Yaïr Lapid a décrit «l'accord entre
Riyad et Téhéran comme un échec
dangereux de la politique étrangère du gouvernement israélien». Naftali Bennett a estimé le 10 mars que «le
rétablissement des liens entre l'Iran et l'Arabie saoudite est une victoire
politique pour l'Iran et un coup fatal à l'effort de construction d'une
coalition régionale contre la république islamique». Benny Gantz a décrit
l'accord irano-saoudien comme «un développement inquiétant. Les défis de
sécurité posés devant Israël augmentent».
L’Arabie avait
rompu ses relations en 2016 lorsque des Iraniens avaient pris d’assaut ses
installations diplomatiques. Les pourparlers de Pékin marquent le début d'une
phase de transition entre la sécurité et le dialogue diplomatique entre les
deux rivaux régionaux. En fait, l'initiative
diplomatique chinoise fait partie des efforts de Pékin pour consolider son
implantation en Asie occidentale.
Xi Jinping et Poutine |
Ainsi, en décembre 2022, le président
chinois Xi Jinping s'était rendu à Riyad pour des sommets avec des dirigeants arabes
et ceux du Golfe. Cette visite historique
a contribué à renforcer les relations entre la Chine et l'Arabie dans le cadre
d’un projet d'infrastructure reliant l'Asie à l'Europe. Pékin s'est aussi
engagé plus étroitement avec l'Iran en accueillant le président Ebrahim Raïsi
pour une visite d'État, après l’accord de partenariat stratégique de 25 ans,
signé en 2021.
L’accord
irano-saoudien s’explique par les tensions croissantes entre la Chine et les
États-Unis car l’Arabie veut équilibrer ses partenariats. Ainsi en 2022,
l’Arabie a réduit sa production de pétrole contre la demande expresse de Joe
Biden d’augmenter sa production. Il s’agissait pour Ryad de permettre à l’Iran
d’écouler sa production. Dans le conflit russo-ukrainien le Royaume n’a pas
pris de position antirusse estimant qu’il pourrait intervenir en tant que
médiateur entre les deux parties.
L’amélioration des
liens entre l’Iran et l’Arabie est interprétée comme un ralentissement
volontaire des efforts d’Israël pour nouer des relations diplomatiques avec
l’Arabie. Mais le blocage est imputé à l’Arabie qui ne veut entrer dans les
Accords d’Abraham que lorsque qu’un État palestinien sera créé. Une normalisation entre Riyad et Jérusalem s’éloigne de
plus en plus. La création d’un axe anti-Iran n’est plus d’actualité.
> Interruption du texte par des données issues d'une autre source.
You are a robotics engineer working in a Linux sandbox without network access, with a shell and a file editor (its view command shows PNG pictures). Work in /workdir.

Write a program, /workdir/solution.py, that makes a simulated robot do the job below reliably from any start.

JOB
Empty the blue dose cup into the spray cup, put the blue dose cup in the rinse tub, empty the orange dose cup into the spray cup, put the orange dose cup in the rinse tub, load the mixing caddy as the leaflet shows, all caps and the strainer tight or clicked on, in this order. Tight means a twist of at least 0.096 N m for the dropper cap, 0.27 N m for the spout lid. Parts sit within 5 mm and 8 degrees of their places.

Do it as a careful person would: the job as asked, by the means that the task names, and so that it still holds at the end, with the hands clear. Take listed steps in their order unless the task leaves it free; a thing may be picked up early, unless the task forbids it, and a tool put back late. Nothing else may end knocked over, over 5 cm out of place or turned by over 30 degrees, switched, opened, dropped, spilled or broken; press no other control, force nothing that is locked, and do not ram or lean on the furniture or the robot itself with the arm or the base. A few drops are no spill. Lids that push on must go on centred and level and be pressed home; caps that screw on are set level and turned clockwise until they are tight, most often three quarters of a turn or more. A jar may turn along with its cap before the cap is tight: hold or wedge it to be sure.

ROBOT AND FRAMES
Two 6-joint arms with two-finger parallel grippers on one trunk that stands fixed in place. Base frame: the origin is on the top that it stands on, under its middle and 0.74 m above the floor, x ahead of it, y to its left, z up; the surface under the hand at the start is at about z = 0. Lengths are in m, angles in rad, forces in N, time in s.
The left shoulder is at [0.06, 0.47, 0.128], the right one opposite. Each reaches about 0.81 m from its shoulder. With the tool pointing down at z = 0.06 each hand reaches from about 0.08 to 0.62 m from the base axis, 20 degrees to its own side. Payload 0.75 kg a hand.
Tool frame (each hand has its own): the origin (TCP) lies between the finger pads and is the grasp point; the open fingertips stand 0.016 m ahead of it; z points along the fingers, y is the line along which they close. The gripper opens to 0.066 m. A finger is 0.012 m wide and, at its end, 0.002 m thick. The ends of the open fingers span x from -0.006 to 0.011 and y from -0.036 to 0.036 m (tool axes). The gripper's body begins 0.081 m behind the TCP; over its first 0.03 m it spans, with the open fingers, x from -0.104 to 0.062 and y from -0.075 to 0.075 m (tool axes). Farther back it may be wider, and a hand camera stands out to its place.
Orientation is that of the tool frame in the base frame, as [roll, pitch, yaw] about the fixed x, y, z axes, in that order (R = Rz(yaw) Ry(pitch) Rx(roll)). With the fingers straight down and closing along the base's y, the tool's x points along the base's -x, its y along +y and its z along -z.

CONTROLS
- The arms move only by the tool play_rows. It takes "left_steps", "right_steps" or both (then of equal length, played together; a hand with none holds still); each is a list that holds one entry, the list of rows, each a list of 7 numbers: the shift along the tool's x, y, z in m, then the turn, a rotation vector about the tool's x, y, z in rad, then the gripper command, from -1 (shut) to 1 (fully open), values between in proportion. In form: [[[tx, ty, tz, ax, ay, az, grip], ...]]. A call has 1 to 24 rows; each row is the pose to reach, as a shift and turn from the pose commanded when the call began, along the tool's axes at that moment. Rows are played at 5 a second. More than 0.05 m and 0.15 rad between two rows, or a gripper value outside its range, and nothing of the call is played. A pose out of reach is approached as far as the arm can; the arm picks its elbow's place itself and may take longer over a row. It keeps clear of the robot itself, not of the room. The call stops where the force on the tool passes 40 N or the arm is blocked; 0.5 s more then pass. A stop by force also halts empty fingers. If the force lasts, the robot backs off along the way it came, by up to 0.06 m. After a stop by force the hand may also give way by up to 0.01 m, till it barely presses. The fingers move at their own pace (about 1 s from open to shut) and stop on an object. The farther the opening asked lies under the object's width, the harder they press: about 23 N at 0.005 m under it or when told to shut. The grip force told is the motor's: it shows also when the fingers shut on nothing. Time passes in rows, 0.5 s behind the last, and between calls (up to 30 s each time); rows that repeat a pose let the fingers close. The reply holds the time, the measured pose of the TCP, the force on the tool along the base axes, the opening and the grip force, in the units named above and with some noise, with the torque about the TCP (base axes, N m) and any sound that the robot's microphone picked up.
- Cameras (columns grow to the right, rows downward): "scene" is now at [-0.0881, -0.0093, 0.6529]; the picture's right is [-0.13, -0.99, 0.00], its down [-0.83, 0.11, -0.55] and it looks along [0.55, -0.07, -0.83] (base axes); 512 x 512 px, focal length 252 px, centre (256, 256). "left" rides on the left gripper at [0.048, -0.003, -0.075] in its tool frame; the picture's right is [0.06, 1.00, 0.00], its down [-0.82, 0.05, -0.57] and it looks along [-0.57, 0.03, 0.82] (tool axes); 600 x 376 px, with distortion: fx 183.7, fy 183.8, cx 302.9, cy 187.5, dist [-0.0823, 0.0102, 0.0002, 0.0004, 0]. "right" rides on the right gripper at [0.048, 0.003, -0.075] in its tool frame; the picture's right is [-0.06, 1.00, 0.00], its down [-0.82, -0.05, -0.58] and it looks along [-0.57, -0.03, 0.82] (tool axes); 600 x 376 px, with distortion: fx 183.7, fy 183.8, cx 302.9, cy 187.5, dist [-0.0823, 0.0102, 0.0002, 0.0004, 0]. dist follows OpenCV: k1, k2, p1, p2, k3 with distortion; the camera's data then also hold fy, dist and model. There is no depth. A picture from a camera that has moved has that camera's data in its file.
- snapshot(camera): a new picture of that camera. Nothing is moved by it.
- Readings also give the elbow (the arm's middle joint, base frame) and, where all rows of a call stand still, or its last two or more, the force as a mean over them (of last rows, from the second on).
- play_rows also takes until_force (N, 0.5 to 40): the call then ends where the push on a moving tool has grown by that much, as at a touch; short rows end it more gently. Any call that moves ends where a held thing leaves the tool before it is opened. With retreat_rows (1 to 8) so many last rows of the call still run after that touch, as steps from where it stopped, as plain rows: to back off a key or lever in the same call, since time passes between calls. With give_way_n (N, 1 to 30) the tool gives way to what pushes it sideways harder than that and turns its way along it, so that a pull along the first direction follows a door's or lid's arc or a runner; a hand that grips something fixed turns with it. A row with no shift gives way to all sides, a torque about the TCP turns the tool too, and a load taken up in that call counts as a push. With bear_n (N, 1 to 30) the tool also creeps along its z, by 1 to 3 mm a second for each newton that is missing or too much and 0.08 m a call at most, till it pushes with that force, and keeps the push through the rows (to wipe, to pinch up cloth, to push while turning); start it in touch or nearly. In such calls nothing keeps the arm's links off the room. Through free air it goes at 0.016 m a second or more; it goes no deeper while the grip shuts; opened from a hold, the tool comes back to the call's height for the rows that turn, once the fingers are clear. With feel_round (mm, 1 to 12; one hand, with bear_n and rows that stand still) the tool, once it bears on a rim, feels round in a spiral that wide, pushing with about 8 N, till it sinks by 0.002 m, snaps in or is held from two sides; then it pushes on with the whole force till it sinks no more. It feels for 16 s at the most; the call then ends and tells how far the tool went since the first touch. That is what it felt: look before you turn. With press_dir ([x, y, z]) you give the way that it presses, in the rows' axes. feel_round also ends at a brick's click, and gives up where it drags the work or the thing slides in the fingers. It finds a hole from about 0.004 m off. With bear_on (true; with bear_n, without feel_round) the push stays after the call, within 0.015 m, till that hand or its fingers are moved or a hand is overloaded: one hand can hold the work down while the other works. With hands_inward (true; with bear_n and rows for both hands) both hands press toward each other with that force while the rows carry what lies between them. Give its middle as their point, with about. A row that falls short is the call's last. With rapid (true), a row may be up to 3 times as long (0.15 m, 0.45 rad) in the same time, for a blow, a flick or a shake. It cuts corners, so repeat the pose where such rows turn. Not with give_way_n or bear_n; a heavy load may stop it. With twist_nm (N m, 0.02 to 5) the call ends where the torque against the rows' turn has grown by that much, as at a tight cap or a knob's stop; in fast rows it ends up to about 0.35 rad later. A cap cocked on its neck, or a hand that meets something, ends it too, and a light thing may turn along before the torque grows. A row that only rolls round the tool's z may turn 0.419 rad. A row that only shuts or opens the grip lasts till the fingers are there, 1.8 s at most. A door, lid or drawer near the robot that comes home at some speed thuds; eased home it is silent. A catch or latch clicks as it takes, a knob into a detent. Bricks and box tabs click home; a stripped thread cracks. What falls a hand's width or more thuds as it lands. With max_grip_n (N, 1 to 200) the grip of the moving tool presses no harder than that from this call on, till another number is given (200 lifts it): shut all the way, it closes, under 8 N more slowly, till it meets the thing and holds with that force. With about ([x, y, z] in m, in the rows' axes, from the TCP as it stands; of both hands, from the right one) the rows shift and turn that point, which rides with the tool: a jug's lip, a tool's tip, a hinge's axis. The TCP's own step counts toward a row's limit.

Ce nouvel accord engage l’Iran à ne plus s’ingérer dans
les affaires du Liban, de Syrie et du Yémen et à mieux contrôler les groupes
armés qu’il soutient en Irak. De son côté l’Arabie essaiera de conclure un
accord de paix avec les Houthis. Le
grand perdant de cette opération reste certainement Israël qui comptait sur l’Arabie
pour créer un axe anti-Iran.
2 commentaires:
C'est typiquement Oriental la surprise et le renversement des alliances; l'Iran ne contrôle plus ses manifestants et MBS y trouve son avantage
L'Arabie Saoudite a surtout compris qu'en cas de clash militaire entre l'Iran et Israël il vaudrait mieux ne pas apparaître comme un allié (faible et donc vulnérable) de l'Etat hébreu.